With nearly 20 per cent of the population rumoured to have links to the secret services, the Syrian mukhabarat, or intelligence services, is amongst the most notorious and brutal in the region.

During the six months I lived in Damascus, I only ever heard one Syrian friend talk about national politics, referring briefly to the 1982 Hama massacre, when the army of the current president’s father quelled a revolt by the Sunni Muslim community by slaughtering an estimated 20,000 protesters.

In contrast, there seemed to be few holds on conversations about Iran, Israel or Gaza – topics which featured heavily in the lively arak-fuelled discussions of Damascus’s small bohemian sub-culture.

It was clear that it was not a lack of opinion that had silenced a generation of educated, politicised and globalised Syrians when it came to the subject of their government.

But there was noticeably little debate about the current regime of Bashar, whose portrait presides over communal spaces in households all over the country - even shabby foreign student dives like ours.

It was in our shared household of young Europeans, Syrians and Iraqis, that I was soon struck by the misnomer of “secret police” as applied to far from clandestine activities of the intelligence services which enforce the limits of free speech for the majority of Syrians.

Our designated secret policeman - every foreign-occupied home in Syrian is assigned an agent - paid almost daily visits to our home to get updates from our Iraqi caretaker, collect bribes or to apparently just pass the time of day. He was often accompanied by a coterie of suited men carrying briefcases and ordering copies of passports and documentation without feeling the need to provide the explanation or justification.

On a regular basis, I would find our agent stationed alone in the kitchen for long hours; making tea, chain-smoking, reading the newspaper, napping outside in the courtyard or apparently checking out the foreign female talent. His sense of entitlement served as a continual reminder of the power of the state, impossible to undermine with the usual cold-stares and curt “good mornings”.

The network of informers seemed to seep beyond our house, and any apparently private transgression taking place within our high walls – parties, conversations or other suggestions of impropriety – seemed to filter through our neighbours, back to the secret policeman, who would in turn come with demand for payment, information and orders to “keep the foreigners in check” from our beleaguered caretaker.

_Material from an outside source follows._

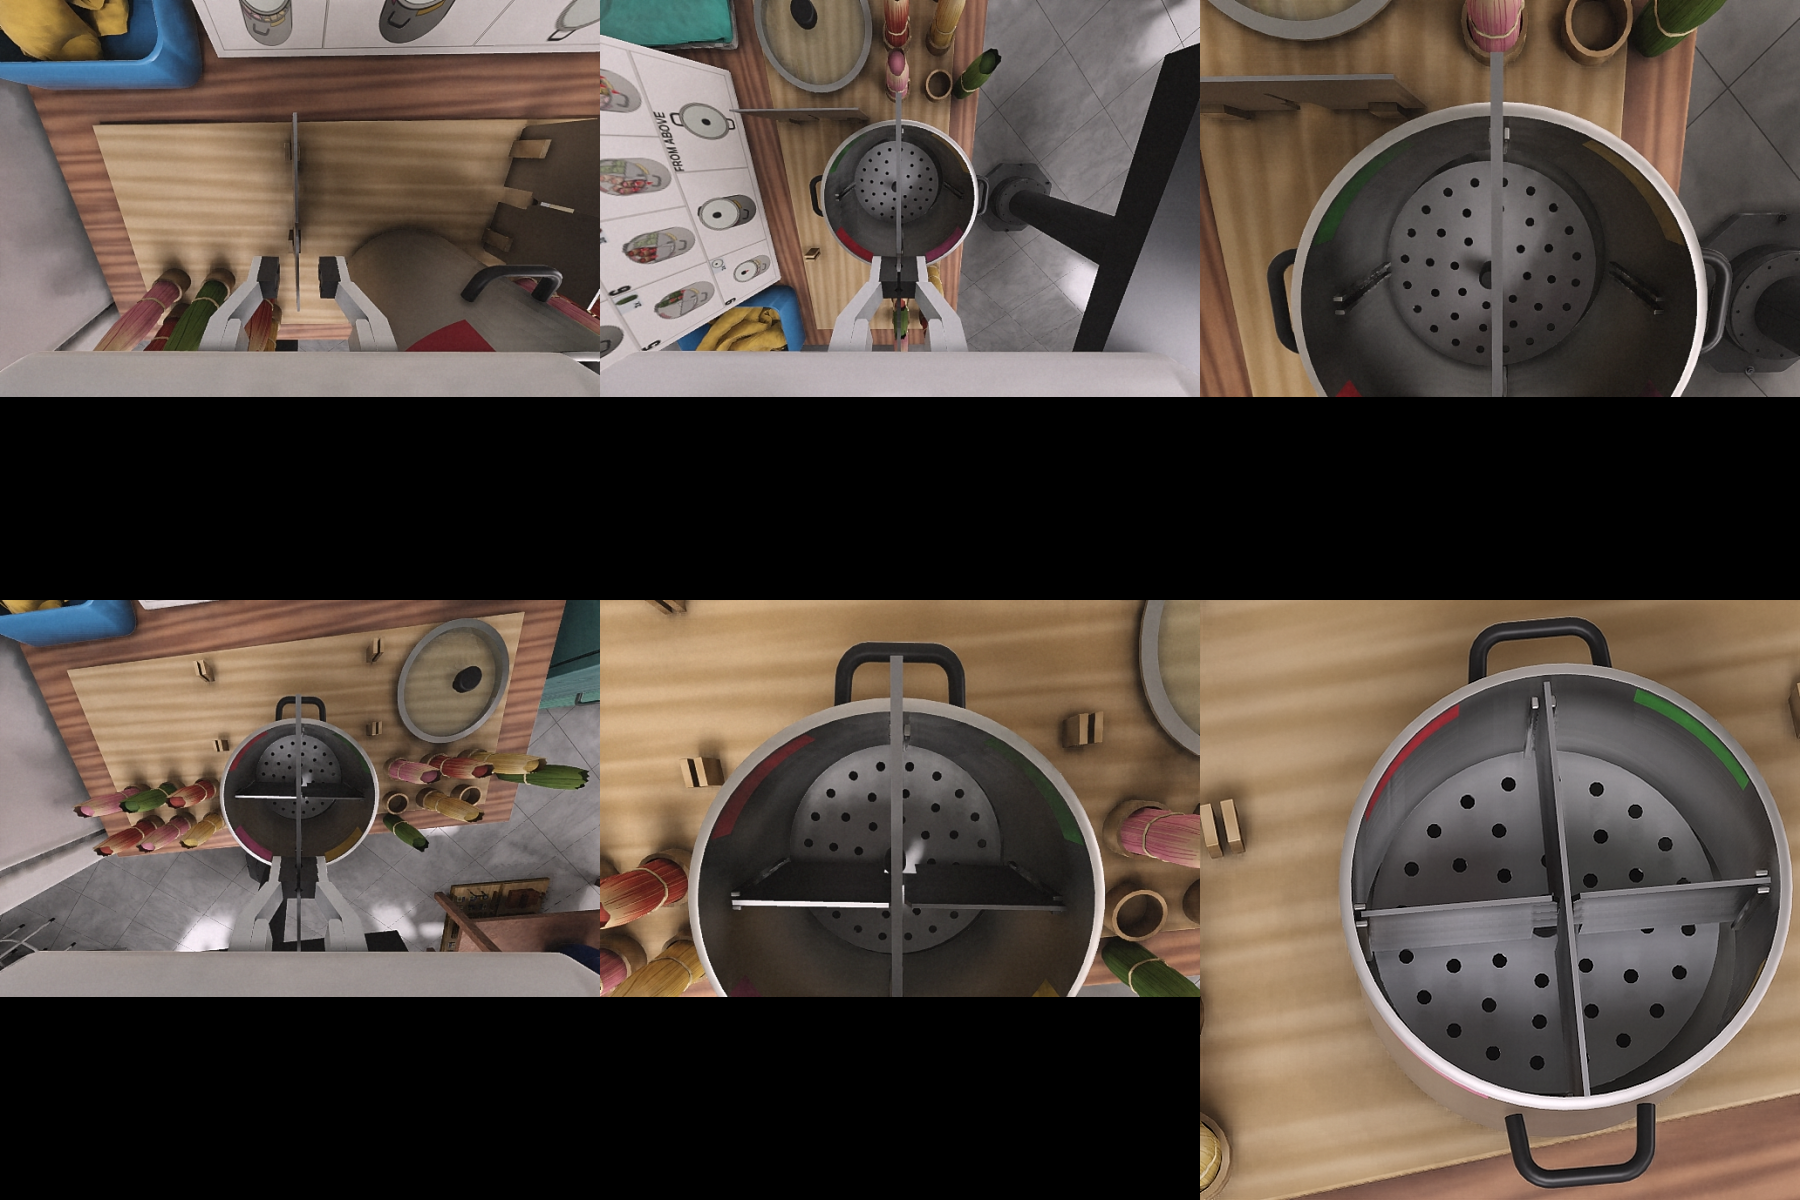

These banal, and indeed sometimes comic, encounters with the mukhabarat pale when compared to the iron rod of state control experienced daily by Syrians, and now more strongly than ever.

All of this underlines the insidious ease with which the state acquires information about the lives of ordinary Syrians. But, at the same time, they are often kept completely in the dark about what their own government is up to.

Upon hearing the BBC World Service announce Assad’s decision to sack his government recently, I got online to express my surprise at the news to a Syrian friend.

“Really? We have heard nothing about this,” he replied. “All we know is that we can’t go to work because the city is blocked by pro-government supporters.”

While Bashar al-Assad has made gestures towards easing the regime’s grip on the country, Syria remains a de-facto one-party state: the emergency rule enacted in 1963 is still in place, rigorously administered by a network of government agents engaging in arrests, unfair imprisonment and torture. It seems that fundamentally little has changed in the nature of the regime since the time of his iron-fisted father, Hafez.

During my time in Syria, I learnt of a popular joke amongst locals about the death of this former dictator. After God had sent the archangel of death to earth to summon the aging tyrant to judgement, the story goes, the messenger returned to heaven, limping and bruised after a beating by the secret police. “Oh no,” a horrified God responded, “I hope you didn’t tell them who sent you?”

Francesca Green is the pseudonym of a journalism student who has lived and studied Arabic in Damascus.